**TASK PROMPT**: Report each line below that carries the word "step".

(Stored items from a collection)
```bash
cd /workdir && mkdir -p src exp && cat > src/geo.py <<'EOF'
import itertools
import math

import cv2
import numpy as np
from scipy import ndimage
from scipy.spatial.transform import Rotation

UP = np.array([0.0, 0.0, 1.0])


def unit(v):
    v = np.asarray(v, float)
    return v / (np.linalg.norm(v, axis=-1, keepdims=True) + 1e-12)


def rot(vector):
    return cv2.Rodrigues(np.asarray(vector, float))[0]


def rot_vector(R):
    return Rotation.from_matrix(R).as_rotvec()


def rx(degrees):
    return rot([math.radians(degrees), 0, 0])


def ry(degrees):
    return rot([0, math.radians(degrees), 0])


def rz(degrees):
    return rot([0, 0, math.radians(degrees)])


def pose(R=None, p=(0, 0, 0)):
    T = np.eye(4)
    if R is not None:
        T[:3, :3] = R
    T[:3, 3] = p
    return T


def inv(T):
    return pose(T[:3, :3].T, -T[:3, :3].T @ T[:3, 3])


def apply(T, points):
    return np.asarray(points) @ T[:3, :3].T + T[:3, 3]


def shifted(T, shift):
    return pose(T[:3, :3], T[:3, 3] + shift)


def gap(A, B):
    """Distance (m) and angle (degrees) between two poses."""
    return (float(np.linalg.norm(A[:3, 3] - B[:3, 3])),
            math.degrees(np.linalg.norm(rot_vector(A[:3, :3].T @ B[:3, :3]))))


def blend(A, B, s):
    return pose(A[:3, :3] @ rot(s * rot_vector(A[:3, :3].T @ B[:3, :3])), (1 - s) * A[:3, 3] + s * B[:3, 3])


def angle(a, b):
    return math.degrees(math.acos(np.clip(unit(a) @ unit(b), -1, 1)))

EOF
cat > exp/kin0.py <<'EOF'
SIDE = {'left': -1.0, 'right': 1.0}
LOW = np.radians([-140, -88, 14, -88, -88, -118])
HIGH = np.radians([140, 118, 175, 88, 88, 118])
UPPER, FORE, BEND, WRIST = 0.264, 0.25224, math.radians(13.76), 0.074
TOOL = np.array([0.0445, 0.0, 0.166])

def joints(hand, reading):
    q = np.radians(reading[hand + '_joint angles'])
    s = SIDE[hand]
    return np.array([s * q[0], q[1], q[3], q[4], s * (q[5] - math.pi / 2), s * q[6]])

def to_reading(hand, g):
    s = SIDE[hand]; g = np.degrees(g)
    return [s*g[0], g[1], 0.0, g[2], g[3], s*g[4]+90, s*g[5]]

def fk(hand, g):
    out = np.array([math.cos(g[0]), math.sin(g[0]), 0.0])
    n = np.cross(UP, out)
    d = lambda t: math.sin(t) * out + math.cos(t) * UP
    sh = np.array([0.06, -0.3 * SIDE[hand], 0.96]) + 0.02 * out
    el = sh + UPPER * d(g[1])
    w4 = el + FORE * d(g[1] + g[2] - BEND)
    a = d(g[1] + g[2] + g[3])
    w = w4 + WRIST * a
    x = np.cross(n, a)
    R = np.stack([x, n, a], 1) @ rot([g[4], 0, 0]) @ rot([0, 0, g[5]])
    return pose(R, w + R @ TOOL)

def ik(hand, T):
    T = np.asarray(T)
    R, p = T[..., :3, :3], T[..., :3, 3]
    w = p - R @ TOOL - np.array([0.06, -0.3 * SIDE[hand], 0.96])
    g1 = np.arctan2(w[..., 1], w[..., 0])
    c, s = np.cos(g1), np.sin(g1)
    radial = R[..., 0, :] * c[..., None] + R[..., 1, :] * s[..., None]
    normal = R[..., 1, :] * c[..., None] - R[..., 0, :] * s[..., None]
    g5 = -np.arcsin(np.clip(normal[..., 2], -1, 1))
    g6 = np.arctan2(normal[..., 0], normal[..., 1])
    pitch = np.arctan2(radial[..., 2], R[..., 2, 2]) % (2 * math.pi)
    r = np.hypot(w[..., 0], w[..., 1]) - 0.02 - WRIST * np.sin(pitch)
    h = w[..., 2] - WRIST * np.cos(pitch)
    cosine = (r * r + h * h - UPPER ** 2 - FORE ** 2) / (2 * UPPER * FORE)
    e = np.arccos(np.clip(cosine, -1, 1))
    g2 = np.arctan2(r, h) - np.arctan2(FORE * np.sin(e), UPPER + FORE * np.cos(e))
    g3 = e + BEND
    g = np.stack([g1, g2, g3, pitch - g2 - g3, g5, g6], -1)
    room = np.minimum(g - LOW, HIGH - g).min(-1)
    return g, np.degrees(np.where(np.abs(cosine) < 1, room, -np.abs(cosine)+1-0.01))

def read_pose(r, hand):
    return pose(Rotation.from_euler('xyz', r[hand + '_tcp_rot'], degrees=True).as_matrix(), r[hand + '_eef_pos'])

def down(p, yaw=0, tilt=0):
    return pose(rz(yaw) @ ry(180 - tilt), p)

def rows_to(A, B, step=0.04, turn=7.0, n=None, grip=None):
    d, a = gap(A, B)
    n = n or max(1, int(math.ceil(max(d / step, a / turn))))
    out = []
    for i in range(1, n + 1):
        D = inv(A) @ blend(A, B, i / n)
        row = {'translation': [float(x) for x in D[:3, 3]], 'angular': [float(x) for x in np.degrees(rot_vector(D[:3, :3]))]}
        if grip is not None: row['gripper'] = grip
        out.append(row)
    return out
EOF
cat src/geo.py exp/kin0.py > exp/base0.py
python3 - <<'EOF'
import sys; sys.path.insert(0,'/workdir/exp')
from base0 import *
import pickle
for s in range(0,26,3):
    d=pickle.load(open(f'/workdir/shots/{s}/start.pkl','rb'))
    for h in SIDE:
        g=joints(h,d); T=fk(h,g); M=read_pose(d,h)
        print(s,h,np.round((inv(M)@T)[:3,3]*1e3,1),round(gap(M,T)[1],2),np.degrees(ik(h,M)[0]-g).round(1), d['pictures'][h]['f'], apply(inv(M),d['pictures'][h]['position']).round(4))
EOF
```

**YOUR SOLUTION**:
def rows_to(A, B, step=0.04, turn=7.0, n=None, grip=None):
    n = n or max(1, int(math.ceil(max(d / step, a / turn))))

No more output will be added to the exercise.